Избранные произведения в двух томах. Том 2 - Страница 69


К оглавлению

69

— Шикарная… Знаешь ли, ротонда — кажется, так называется? — ротонда из чернобурых лисичек, легонькая такая. А покрыта темно-зеленым плюшем и с пелеринками… Говорят, мода нынче — пелеринки… Прелестная шубка… Видно, у них лишние деньги-то есть!

— Откуда у них лишние деньги? — воскликнула волнуясь, Олимпиада Васильевна. — Положим, муж получает шесть тысяч.

— Семь, сестра…

— Хоть бы и семь. Так ведь на эти деньги не раскутишься, да еще с их привычками… За одну квартиру полторы тысячи платят… Антонина вечно жалуется, что им не хватает…
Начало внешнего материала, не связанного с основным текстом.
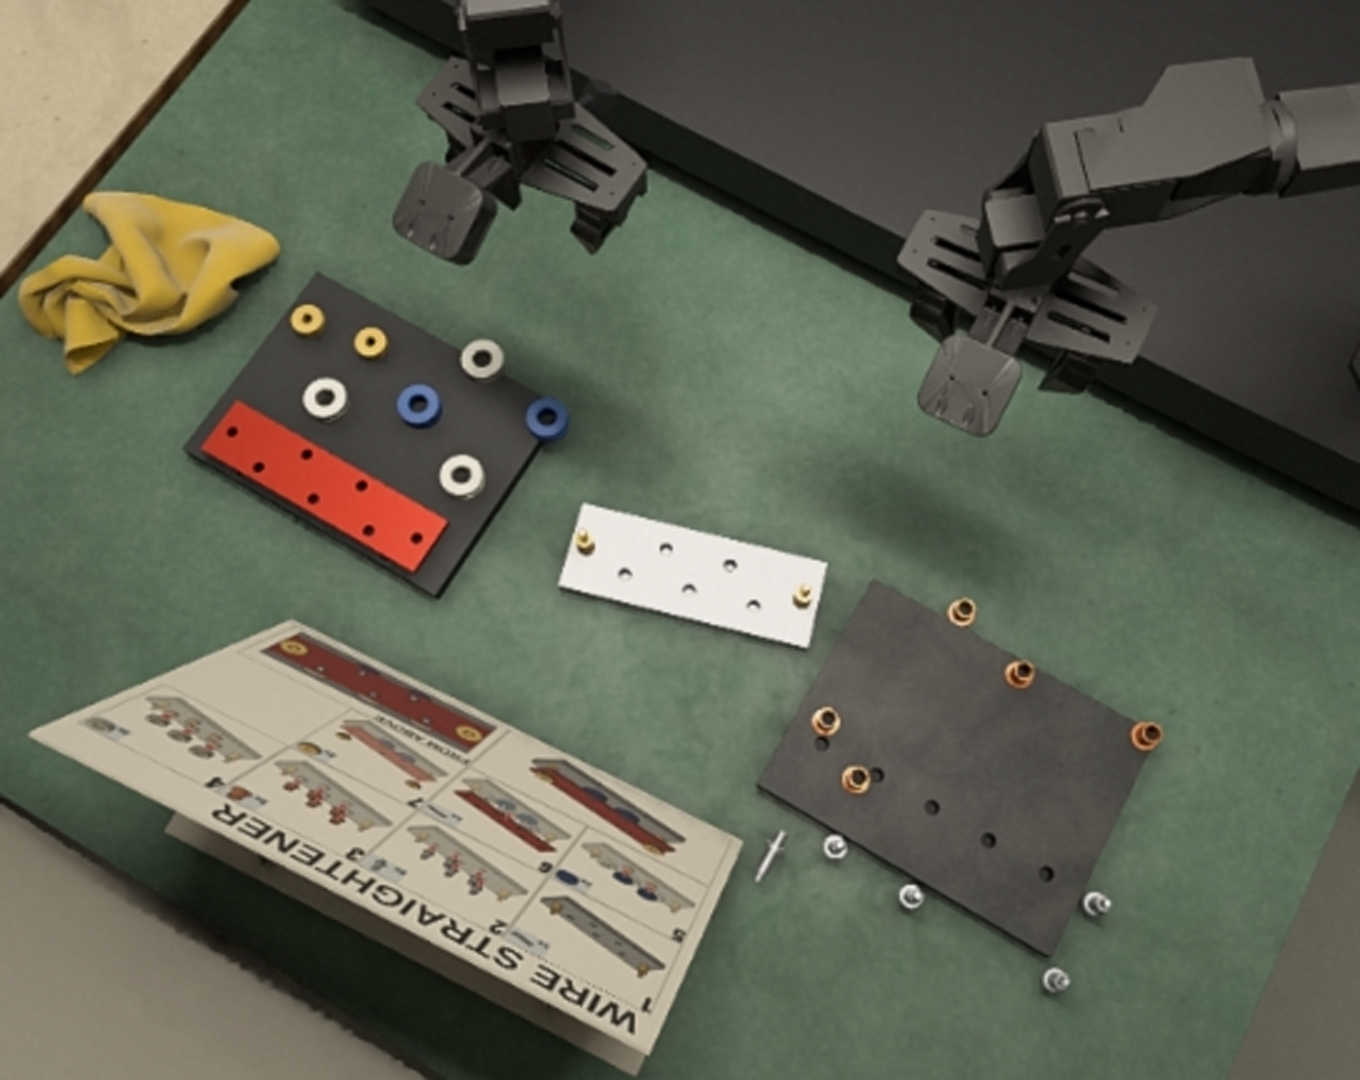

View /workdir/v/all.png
— Значит, заняли. Долги-то у них есть, я знаю, — конфиденциально, понижая голос, промолвил полковник. — Есть… Не по средствам живут… Любят форснуть. Вот хоть бы эта шуба? Ну к чему, скажи на милость, Леночке такая дорогая шуба? Положим, отец — тайный советник… Так ведь и ты, сестра, генеральша, однако и не подумаешь делать своей Женечке шубу в семьсот рублей… К чему?..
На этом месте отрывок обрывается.